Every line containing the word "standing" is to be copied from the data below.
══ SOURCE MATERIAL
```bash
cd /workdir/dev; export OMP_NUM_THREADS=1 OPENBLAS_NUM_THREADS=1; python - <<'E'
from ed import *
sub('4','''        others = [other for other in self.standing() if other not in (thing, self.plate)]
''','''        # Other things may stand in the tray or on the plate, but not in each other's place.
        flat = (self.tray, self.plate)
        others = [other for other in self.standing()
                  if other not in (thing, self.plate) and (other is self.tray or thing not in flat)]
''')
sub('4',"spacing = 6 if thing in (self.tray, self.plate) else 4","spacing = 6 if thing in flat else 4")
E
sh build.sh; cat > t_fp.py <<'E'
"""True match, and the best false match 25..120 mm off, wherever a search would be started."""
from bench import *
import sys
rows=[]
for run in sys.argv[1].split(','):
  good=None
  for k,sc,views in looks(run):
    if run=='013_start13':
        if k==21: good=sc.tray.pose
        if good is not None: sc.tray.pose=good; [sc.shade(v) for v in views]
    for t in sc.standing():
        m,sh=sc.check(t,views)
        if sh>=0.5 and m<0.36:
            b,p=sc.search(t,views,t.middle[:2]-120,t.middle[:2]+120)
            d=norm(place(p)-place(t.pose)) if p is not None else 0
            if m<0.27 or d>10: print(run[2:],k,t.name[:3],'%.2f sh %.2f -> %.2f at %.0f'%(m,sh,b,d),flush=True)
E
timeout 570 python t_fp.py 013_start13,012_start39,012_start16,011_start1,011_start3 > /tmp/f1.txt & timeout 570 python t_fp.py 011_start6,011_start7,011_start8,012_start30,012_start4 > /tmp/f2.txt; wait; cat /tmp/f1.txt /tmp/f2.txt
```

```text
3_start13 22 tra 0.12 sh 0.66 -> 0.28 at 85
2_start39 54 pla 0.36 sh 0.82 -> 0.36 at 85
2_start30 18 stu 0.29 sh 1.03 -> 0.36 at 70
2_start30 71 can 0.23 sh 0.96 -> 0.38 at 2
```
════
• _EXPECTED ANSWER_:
sub('4','''        others = [other for other in self.standing() if other not in (thing, self.plate)]
        others = [other for other in self.standing()
    for t in sc.standing():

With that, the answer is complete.